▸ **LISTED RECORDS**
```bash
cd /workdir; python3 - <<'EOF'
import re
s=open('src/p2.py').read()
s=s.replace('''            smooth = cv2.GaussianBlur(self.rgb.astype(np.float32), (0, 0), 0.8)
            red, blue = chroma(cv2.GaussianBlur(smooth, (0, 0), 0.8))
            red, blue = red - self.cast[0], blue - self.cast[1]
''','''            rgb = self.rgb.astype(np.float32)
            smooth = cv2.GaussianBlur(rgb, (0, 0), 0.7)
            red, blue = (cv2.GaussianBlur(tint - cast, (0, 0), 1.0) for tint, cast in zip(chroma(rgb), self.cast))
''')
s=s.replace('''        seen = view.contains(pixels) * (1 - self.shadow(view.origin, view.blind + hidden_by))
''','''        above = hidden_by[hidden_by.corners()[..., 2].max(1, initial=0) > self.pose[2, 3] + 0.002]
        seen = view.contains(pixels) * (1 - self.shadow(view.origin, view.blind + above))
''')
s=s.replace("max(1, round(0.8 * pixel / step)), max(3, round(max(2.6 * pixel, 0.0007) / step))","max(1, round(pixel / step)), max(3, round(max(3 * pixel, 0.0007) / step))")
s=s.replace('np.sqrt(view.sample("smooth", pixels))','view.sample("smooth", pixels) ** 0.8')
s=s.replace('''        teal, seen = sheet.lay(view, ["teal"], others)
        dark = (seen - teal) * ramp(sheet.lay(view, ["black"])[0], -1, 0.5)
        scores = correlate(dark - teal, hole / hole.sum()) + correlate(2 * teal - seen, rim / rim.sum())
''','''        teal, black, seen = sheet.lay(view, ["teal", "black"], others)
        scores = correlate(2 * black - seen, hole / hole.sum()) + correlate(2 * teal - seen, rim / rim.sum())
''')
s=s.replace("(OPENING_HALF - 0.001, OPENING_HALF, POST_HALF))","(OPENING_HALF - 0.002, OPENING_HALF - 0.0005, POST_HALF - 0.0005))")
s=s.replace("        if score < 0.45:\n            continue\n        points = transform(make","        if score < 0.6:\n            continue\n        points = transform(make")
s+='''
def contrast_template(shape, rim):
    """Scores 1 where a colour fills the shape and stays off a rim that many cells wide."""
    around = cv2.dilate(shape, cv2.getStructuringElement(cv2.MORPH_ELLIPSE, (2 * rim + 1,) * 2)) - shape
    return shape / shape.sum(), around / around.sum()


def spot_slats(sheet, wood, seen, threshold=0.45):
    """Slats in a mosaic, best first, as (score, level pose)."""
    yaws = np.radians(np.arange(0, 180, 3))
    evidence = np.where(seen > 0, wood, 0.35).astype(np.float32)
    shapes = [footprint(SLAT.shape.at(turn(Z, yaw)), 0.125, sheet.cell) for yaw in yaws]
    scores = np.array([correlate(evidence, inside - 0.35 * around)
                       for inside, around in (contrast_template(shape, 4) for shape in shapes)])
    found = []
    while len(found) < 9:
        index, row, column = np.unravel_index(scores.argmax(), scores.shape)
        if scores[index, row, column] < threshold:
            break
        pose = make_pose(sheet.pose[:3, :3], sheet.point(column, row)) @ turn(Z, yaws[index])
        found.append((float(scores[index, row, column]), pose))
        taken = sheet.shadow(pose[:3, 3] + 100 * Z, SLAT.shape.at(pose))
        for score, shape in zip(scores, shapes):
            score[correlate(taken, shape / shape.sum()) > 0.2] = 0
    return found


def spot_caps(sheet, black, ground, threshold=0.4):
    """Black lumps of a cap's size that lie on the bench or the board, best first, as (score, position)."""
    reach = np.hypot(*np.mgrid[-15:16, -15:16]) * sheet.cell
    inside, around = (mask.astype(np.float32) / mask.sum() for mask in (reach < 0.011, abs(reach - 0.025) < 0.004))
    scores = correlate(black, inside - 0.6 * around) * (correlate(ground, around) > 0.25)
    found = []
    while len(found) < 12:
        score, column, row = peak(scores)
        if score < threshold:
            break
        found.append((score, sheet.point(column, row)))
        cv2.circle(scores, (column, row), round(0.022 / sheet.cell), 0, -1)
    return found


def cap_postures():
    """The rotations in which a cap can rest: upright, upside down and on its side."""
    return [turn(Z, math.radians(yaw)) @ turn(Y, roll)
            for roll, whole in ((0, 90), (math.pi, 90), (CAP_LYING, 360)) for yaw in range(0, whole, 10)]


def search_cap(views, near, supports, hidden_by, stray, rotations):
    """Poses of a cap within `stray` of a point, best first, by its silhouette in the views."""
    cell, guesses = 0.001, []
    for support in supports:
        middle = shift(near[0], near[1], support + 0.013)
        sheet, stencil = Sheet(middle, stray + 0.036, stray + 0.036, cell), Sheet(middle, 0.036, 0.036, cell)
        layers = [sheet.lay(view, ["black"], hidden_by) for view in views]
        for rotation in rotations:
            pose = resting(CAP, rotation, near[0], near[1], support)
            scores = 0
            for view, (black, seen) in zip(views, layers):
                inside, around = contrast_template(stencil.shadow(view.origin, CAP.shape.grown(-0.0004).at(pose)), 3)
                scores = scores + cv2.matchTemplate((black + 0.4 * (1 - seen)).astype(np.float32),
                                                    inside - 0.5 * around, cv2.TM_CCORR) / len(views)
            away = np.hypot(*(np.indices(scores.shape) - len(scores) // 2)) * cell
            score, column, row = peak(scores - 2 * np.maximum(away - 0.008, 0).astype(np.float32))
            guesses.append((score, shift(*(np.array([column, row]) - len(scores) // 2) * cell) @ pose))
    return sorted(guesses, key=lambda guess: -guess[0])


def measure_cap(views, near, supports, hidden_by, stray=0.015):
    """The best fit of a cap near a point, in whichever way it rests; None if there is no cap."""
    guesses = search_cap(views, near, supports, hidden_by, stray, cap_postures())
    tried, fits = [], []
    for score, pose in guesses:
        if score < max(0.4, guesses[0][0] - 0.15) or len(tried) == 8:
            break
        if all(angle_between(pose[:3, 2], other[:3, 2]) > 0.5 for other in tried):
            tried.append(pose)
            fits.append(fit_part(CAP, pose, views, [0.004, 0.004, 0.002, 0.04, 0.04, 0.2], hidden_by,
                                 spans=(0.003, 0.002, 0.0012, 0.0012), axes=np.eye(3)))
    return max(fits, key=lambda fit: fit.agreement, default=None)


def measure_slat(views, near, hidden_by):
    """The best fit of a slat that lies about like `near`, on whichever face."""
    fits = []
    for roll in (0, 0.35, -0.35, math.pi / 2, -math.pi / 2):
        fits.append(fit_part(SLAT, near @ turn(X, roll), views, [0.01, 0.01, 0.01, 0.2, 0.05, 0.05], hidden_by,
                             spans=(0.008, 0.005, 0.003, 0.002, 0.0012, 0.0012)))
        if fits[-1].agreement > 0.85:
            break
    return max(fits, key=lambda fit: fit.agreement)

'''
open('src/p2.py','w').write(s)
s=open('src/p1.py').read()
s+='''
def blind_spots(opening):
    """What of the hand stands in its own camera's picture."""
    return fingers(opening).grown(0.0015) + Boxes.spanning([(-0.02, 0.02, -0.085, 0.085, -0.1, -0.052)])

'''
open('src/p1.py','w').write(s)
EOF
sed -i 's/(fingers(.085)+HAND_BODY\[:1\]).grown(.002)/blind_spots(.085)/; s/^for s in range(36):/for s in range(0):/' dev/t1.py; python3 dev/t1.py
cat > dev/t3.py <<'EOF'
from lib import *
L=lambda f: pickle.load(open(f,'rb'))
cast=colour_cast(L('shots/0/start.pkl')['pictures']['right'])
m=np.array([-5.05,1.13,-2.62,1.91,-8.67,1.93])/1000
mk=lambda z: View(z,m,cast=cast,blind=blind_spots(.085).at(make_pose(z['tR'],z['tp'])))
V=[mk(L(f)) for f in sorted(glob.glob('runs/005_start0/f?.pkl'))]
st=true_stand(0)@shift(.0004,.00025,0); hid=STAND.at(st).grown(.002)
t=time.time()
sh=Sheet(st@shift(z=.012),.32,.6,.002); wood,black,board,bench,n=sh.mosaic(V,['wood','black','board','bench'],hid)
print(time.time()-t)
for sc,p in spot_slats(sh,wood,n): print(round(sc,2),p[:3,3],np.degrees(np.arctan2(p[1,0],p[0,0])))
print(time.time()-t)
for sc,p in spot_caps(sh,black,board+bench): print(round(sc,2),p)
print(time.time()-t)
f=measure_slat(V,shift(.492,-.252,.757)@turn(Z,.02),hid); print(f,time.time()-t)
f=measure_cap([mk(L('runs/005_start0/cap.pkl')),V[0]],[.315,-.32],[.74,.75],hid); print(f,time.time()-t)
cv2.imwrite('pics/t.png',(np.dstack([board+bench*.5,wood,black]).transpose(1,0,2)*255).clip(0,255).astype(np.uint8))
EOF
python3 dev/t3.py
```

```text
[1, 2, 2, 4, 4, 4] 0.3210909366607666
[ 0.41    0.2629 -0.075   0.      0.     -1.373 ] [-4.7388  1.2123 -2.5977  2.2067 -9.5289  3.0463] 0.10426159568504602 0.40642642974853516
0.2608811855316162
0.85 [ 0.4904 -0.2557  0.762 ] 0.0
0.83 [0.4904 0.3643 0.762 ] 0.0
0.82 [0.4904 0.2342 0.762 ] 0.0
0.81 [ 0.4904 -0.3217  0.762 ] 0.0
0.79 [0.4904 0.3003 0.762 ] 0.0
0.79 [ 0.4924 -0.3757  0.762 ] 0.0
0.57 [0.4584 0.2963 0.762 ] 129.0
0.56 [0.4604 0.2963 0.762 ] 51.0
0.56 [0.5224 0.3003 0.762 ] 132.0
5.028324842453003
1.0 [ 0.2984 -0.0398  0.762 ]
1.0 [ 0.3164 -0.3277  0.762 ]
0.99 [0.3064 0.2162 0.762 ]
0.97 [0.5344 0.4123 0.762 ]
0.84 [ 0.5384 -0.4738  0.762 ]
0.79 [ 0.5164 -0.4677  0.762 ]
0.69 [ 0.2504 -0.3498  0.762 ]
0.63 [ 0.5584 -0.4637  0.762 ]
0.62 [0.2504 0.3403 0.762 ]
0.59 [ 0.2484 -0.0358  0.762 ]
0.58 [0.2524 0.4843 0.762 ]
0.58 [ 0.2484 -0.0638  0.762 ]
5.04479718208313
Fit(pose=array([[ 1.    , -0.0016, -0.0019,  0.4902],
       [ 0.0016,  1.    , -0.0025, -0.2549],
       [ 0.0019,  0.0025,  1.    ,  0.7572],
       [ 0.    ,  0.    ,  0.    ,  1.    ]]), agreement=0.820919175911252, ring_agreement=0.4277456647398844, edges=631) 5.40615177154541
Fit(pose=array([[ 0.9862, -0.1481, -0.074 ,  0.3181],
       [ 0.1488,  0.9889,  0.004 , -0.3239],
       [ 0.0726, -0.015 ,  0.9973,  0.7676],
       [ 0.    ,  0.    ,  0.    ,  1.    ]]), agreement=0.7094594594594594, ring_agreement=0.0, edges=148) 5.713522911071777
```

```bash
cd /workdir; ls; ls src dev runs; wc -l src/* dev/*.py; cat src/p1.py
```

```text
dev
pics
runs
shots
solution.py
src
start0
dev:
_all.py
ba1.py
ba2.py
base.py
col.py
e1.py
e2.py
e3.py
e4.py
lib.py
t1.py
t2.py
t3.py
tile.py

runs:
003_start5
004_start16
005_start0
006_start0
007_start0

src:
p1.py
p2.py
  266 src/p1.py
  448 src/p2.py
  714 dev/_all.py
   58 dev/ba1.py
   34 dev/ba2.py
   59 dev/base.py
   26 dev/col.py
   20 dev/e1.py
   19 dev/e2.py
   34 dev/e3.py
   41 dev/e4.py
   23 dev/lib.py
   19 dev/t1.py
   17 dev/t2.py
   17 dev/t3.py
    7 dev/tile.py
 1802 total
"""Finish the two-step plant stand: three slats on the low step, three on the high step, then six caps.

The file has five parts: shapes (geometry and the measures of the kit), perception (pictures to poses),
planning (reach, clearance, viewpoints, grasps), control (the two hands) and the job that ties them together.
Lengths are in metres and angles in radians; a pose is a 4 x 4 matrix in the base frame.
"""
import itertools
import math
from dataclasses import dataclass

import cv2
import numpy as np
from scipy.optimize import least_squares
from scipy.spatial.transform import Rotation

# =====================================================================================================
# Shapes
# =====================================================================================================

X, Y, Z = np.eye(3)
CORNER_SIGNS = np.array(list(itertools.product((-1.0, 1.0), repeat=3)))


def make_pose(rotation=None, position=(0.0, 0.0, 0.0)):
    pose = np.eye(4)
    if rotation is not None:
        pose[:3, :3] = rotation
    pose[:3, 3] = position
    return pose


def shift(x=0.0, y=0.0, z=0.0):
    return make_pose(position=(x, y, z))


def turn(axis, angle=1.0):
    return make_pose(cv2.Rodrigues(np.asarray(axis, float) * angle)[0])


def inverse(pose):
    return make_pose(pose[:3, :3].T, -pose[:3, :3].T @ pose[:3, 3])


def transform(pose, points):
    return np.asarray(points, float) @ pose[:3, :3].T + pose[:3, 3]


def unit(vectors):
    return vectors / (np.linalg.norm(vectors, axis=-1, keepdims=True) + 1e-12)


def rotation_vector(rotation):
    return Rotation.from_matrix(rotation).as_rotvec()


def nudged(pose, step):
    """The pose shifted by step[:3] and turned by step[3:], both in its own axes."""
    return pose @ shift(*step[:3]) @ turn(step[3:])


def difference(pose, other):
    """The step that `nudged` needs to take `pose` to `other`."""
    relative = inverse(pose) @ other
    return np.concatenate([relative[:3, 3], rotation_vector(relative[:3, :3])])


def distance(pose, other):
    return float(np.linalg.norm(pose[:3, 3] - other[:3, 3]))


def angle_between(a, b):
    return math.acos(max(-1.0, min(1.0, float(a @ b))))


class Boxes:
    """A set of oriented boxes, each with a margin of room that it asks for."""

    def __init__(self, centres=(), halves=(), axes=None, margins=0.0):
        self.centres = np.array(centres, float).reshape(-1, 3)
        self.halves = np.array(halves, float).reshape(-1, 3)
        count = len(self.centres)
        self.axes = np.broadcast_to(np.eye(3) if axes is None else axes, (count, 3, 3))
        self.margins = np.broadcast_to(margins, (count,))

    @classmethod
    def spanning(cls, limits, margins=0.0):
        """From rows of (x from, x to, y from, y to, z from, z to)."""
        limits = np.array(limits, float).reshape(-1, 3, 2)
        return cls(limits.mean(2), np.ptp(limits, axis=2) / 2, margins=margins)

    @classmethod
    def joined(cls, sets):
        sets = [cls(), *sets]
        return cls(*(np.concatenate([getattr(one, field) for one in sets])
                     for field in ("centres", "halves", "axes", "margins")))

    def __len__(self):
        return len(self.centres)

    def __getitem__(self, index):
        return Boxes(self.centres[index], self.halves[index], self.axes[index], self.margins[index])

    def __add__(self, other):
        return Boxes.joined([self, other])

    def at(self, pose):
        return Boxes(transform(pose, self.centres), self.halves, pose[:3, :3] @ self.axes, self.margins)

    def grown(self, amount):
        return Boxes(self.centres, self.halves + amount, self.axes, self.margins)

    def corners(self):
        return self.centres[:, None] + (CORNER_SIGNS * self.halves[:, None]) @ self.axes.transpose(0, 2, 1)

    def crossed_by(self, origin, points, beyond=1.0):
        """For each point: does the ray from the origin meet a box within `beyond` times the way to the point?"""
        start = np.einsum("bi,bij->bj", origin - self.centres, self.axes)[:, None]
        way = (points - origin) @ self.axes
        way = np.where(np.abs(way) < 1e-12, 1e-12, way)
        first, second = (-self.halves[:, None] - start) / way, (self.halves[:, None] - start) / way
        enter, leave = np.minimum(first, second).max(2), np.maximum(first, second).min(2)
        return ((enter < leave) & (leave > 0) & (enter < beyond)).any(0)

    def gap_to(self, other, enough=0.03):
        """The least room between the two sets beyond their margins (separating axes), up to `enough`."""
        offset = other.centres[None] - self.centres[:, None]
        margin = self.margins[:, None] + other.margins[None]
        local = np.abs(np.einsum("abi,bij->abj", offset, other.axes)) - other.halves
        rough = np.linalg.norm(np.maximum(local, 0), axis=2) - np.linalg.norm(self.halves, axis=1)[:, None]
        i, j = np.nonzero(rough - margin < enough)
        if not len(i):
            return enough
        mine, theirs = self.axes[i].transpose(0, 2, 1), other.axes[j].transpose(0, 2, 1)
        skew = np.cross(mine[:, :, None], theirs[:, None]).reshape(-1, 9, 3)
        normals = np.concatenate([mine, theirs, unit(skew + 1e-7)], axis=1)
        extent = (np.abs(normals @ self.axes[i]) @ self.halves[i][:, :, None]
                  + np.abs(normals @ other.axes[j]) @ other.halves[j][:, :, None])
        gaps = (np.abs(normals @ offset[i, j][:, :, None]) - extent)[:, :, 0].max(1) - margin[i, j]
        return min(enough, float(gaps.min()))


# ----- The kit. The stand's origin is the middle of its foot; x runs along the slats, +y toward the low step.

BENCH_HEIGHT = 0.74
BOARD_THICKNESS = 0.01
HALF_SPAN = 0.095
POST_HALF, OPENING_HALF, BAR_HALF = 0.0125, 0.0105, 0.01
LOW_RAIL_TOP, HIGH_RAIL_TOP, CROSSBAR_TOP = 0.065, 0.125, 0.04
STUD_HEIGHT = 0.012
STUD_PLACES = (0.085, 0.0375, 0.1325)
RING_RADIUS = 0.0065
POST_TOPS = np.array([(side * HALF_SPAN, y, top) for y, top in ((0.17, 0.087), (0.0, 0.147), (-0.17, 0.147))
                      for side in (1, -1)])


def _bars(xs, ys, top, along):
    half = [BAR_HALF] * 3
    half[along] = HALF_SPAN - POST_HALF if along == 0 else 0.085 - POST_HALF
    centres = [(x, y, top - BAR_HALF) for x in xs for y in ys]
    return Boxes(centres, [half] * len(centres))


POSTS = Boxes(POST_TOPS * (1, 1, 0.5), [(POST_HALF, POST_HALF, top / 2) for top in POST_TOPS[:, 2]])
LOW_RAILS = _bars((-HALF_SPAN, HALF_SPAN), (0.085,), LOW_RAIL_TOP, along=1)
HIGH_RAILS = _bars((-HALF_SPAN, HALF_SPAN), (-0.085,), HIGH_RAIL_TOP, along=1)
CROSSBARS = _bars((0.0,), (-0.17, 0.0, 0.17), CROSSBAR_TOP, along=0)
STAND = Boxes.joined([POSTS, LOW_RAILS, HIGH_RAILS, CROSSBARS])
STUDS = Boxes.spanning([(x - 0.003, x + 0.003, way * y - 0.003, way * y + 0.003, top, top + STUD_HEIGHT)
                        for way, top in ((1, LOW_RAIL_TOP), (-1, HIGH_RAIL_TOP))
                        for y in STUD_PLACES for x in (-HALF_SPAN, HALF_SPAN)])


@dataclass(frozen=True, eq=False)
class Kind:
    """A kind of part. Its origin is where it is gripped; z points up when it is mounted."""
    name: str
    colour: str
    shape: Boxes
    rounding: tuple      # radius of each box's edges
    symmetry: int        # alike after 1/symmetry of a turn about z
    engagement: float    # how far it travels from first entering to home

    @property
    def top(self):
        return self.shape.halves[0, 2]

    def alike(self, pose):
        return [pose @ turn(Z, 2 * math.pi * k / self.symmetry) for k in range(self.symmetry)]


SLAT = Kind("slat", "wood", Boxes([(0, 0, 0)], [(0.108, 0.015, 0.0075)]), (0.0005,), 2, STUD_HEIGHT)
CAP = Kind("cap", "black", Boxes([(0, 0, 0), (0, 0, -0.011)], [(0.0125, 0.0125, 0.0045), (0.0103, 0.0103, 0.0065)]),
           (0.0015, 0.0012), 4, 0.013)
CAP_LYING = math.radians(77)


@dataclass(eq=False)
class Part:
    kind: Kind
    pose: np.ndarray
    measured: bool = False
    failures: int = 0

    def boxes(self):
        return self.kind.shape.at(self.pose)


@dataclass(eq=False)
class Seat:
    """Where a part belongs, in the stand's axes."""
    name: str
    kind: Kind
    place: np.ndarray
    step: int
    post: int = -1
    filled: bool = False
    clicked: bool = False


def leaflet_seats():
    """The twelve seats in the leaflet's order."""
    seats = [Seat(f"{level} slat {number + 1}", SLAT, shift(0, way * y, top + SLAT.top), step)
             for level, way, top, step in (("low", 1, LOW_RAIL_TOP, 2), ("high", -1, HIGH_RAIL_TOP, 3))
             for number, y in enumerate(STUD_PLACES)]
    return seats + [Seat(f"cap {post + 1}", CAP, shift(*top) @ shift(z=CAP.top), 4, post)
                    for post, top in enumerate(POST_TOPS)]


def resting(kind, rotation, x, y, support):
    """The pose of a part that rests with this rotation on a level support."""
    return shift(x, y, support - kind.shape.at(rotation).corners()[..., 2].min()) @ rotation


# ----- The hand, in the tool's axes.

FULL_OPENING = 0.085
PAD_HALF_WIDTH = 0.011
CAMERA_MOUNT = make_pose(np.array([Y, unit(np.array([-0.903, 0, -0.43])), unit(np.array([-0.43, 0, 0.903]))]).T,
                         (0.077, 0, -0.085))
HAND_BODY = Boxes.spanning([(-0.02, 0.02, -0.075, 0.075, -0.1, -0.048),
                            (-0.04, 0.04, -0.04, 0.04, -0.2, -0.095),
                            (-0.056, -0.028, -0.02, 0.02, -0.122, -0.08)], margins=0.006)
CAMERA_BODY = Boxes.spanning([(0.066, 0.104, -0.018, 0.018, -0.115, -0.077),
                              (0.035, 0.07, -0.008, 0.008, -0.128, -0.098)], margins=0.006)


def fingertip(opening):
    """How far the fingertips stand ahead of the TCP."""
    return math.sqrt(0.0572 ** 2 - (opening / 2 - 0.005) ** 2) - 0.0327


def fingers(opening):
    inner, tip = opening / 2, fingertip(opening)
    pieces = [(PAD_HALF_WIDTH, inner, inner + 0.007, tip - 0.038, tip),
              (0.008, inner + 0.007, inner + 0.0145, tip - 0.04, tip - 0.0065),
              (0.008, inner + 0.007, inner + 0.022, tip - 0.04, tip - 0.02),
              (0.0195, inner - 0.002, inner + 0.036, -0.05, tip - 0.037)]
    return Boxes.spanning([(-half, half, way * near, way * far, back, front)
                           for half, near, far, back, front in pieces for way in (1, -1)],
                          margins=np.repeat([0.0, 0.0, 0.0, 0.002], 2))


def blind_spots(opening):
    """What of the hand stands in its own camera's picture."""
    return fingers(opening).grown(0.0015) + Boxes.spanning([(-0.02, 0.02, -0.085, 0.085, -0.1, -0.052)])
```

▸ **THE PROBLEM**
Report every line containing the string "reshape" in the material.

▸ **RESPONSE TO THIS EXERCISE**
        self.centres = np.array(centres, float).reshape(-1, 3)
        self.halves = np.array(halves, float).reshape(-1, 3)
        limits = np.array(limits, float).reshape(-1, 3, 2)
        skew = np.cross(mine[:, :, None], theirs[:, None]).reshape(-1, 9, 3)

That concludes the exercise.